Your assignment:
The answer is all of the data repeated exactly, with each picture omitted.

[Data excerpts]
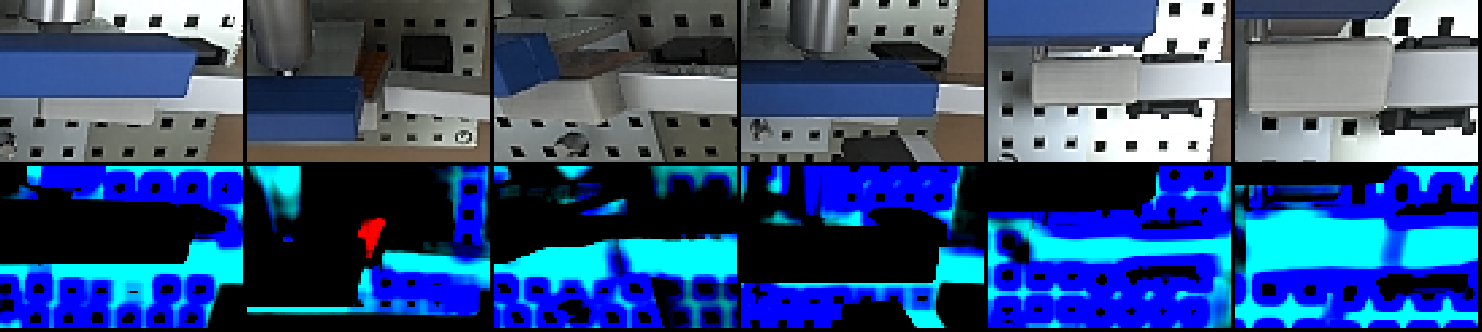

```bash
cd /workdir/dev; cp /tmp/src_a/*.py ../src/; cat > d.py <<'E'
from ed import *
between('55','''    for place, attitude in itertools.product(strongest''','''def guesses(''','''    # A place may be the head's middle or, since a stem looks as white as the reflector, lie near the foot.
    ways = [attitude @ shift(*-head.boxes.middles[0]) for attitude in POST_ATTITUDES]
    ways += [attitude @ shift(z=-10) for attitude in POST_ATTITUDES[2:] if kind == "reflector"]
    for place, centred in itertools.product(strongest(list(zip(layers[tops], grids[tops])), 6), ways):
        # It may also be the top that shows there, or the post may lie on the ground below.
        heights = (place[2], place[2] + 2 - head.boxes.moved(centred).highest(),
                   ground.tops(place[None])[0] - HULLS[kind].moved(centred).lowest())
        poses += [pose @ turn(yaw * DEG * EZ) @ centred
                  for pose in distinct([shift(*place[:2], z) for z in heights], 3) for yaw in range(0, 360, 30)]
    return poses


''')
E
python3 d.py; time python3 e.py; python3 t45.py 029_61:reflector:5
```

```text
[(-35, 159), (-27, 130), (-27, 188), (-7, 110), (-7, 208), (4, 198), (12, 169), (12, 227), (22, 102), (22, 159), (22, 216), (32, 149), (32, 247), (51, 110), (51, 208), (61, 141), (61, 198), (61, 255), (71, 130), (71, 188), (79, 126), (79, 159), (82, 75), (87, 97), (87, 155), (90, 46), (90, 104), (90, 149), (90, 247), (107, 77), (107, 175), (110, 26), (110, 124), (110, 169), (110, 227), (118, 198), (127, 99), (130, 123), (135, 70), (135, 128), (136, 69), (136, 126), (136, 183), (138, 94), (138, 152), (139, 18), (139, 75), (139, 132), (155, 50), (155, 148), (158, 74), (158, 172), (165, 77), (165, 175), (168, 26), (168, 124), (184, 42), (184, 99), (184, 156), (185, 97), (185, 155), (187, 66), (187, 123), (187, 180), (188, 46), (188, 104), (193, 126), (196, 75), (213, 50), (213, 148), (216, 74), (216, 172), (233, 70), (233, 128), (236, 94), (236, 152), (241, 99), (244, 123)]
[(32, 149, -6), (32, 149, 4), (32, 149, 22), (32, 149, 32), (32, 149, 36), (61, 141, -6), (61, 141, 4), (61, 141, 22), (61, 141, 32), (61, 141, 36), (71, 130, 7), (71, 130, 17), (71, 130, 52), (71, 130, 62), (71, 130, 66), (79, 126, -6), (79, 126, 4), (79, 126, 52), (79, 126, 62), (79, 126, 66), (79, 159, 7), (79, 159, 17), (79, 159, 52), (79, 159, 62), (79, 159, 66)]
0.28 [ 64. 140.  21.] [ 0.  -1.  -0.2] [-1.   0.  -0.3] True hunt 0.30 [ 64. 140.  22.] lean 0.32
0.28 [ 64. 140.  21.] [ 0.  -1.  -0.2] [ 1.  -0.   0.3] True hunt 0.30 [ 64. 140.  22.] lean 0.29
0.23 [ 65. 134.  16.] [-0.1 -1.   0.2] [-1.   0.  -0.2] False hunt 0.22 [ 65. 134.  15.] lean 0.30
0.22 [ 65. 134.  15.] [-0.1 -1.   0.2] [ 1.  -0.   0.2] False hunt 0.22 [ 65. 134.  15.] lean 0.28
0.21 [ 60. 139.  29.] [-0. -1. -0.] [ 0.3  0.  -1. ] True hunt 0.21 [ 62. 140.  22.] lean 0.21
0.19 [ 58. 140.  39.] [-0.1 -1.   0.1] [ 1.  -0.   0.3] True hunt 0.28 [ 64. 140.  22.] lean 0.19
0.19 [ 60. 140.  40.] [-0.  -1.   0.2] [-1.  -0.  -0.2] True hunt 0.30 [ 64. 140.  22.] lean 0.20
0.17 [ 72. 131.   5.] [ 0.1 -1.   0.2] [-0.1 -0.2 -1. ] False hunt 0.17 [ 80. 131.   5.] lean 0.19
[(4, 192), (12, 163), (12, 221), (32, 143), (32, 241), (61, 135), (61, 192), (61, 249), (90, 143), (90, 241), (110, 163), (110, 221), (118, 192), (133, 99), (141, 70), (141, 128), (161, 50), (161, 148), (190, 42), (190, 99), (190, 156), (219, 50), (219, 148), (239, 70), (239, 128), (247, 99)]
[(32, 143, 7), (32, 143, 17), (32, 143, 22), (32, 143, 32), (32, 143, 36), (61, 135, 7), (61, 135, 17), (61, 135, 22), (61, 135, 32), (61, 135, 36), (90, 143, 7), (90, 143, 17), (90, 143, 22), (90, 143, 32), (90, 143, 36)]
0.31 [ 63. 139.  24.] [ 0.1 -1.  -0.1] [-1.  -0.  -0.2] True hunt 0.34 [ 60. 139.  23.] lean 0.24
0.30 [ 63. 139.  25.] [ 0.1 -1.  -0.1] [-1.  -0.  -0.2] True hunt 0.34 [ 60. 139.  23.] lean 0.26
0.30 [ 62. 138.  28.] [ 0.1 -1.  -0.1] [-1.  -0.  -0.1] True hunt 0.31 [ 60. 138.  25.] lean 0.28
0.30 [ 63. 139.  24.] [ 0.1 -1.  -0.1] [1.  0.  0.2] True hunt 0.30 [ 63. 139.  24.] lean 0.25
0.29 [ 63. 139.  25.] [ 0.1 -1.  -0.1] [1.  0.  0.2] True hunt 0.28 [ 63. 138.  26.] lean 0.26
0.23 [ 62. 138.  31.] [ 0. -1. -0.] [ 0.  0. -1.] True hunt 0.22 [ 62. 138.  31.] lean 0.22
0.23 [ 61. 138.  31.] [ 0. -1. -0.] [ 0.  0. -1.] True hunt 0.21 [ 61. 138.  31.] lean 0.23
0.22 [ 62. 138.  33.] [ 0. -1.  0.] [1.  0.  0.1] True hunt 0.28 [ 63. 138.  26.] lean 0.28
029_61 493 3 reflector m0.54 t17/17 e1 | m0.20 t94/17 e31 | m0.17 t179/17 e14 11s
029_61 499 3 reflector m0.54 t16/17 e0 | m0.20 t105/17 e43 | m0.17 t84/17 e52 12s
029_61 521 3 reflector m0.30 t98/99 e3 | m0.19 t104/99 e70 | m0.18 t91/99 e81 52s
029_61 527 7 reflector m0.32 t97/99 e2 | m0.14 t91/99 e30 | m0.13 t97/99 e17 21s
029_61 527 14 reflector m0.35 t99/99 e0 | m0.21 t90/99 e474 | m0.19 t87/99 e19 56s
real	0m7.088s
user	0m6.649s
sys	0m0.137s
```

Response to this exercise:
```bash
cd /workdir/dev; cp /tmp/src_a/*.py ../src/; cat > d.py <<'E'
from ed import *
between('55','''    for place, attitude in itertools.product(strongest''','''def guesses(''','''    # A place may be the head's middle or, since a stem looks as white as the reflector, lie near the foot.
    ways = [attitude @ shift(*-head.boxes.middles[0]) for attitude in POST_ATTITUDES]
    ways += [attitude @ shift(z=-10) for attitude in POST_ATTITUDES[2:] if kind == "reflector"]
    for place, centred in itertools.product(strongest(list(zip(layers[tops], grids[tops])), 6), ways):
        # It may also be the top that shows there, or the post may lie on the ground below.
        heights = (place[2], place[2] + 2 - head.boxes.moved(centred).highest(),
                   ground.tops(place[None])[0] - HULLS[kind].moved(centred).lowest())
        poses += [pose @ turn(yaw * DEG * EZ) @ centred
                  for pose in distinct([shift(*place[:2], z) for z in heights], 3) for yaw in range(0, 360, 30)]
    return poses


''')
E
python3 d.py; time python3 e.py; python3 t45.py 029_61:reflector:5
```

```text
[(-35, 159), (-27, 130), (-27, 188), (-7, 110), (-7, 208), (4, 198), (12, 169), (12, 227), (22, 102), (22, 159), (22, 216), (32, 149), (32, 247), (51, 110), (51, 208), (61, 141), (61, 198), (61, 255), (71, 130), (71, 188), (79, 126), (79, 159), (82, 75), (87, 97), (87, 155), (90, 46), (90, 104), (90, 149), (90, 247), (107, 77), (107, 175), (110, 26), (110, 124), (110, 169), (110, 227), (118, 198), (127, 99), (130, 123), (135, 70), (135, 128), (136, 69), (136, 126), (136, 183), (138, 94), (138, 152), (139, 18), (139, 75), (139, 132), (155, 50), (155, 148), (158, 74), (158, 172), (165, 77), (165, 175), (168, 26), (168, 124), (184, 42), (184, 99), (184, 156), (185, 97), (185, 155), (187, 66), (187, 123), (187, 180), (188, 46), (188, 104), (193, 126), (196, 75), (213, 50), (213, 148), (216, 74), (216, 172), (233, 70), (233, 128), (236, 94), (236, 152), (241, 99), (244, 123)]
[(32, 149, -6), (32, 149, 4), (32, 149, 22), (32, 149, 32), (32, 149, 36), (61, 141, -6), (61, 141, 4), (61, 141, 22), (61, 141, 32), (61, 141, 36), (71, 130, 7), (71, 130, 17), (71, 130, 52), (71, 130, 62), (71, 130, 66), (79, 126, -6), (79, 126, 4), (79, 126, 52), (79, 126, 62), (79, 126, 66), (79, 159, 7), (79, 159, 17), (79, 159, 52), (79, 159, 62), (79, 159, 66)]
0.28 [ 64. 140.  21.] [ 0.  -1.  -0.2] [-1.   0.  -0.3] True hunt 0.30 [ 64. 140.  22.] lean 0.32
0.28 [ 64. 140.  21.] [ 0.  -1.  -0.2] [ 1.  -0.   0.3] True hunt 0.30 [ 64. 140.  22.] lean 0.29
0.23 [ 65. 134.  16.] [-0.1 -1.   0.2] [-1.   0.  -0.2] False hunt 0.22 [ 65. 134.  15.] lean 0.30
0.22 [ 65. 134.  15.] [-0.1 -1.   0.2] [ 1.  -0.   0.2] False hunt 0.22 [ 65. 134.  15.] lean 0.28
0.21 [ 60. 139.  29.] [-0. -1. -0.] [ 0.3  0.  -1. ] True hunt 0.21 [ 62. 140.  22.] lean 0.21
0.19 [ 58. 140.  39.] [-0.1 -1.   0.1] [ 1.  -0.   0.3] True hunt 0.28 [ 64. 140.  22.] lean 0.19
0.19 [ 60. 140.  40.] [-0.  -1.   0.2] [-1.  -0.  -0.2] True hunt 0.30 [ 64. 140.  22.] lean 0.20
0.17 [ 72. 131.   5.] [ 0.1 -1.   0.2] [-0.1 -0.2 -1. ] False hunt 0.17 [ 80. 131.   5.] lean 0.19
[(4, 192), (12, 163), (12, 221), (32, 143), (32, 241), (61, 135), (61, 192), (61, 249), (90, 143), (90, 241), (110, 163), (110, 221), (118, 192), (133, 99), (141, 70), (141, 128), (161, 50), (161, 148), (190, 42), (190, 99), (190, 156), (219, 50), (219, 148), (239, 70), (239, 128), (247, 99)]
[(32, 143, 7), (32, 143, 17), (32, 143, 22), (32, 143, 32), (32, 143, 36), (61, 135, 7), (61, 135, 17), (61, 135, 22), (61, 135, 32), (61, 135, 36), (90, 143, 7), (90, 143, 17), (90, 143, 22), (90, 143, 32), (90, 143, 36)]
0.31 [ 63. 139.  24.] [ 0.1 -1.  -0.1] [-1.  -0.  -0.2] True hunt 0.34 [ 60. 139.  23.] lean 0.24
0.30 [ 63. 139.  25.] [ 0.1 -1.  -0.1] [-1.  -0.  -0.2] True hunt 0.34 [ 60. 139.  23.] lean 0.26
0.30 [ 62. 138.  28.] [ 0.1 -1.  -0.1] [-1.  -0.  -0.1] True hunt 0.31 [ 60. 138.  25.] lean 0.28
0.30 [ 63. 139.  24.] [ 0.1 -1.  -0.1] [1.  0.  0.2] True hunt 0.30 [ 63. 139.  24.] lean 0.25
0.29 [ 63. 139.  25.] [ 0.1 -1.  -0.1] [1.  0.  0.2] True hunt 0.28 [ 63. 138.  26.] lean 0.26
0.23 [ 62. 138.  31.] [ 0. -1. -0.] [ 0.  0. -1.] True hunt 0.22 [ 62. 138.  31.] lean 0.22
0.23 [ 61. 138.  31.] [ 0. -1. -0.] [ 0.  0. -1.] True hunt 0.21 [ 61. 138.  31.] lean 0.23
0.22 [ 62. 138.  33.] [ 0. -1.  0.] [1.  0.  0.1] True hunt 0.28 [ 63. 138.  26.] lean 0.28
029_61 493 3 reflector m0.54 t17/17 e1 | m0.20 t94/17 e31 | m0.17 t179/17 e14 11s
029_61 499 3 reflector m0.54 t16/17 e0 | m0.20 t105/17 e43 | m0.17 t84/17 e52 12s
029_61 521 3 reflector m0.30 t98/99 e3 | m0.19 t104/99 e70 | m0.18 t91/99 e81 52s
029_61 527 7 reflector m0.32 t97/99 e2 | m0.14 t91/99 e30 | m0.13 t97/99 e17 21s
029_61 527 14 reflector m0.35 t99/99 e0 | m0.21 t90/99 e474 | m0.19 t87/99 e19 56s
real	0m7.088s
user	0m6.649s
sys	0m0.137s
```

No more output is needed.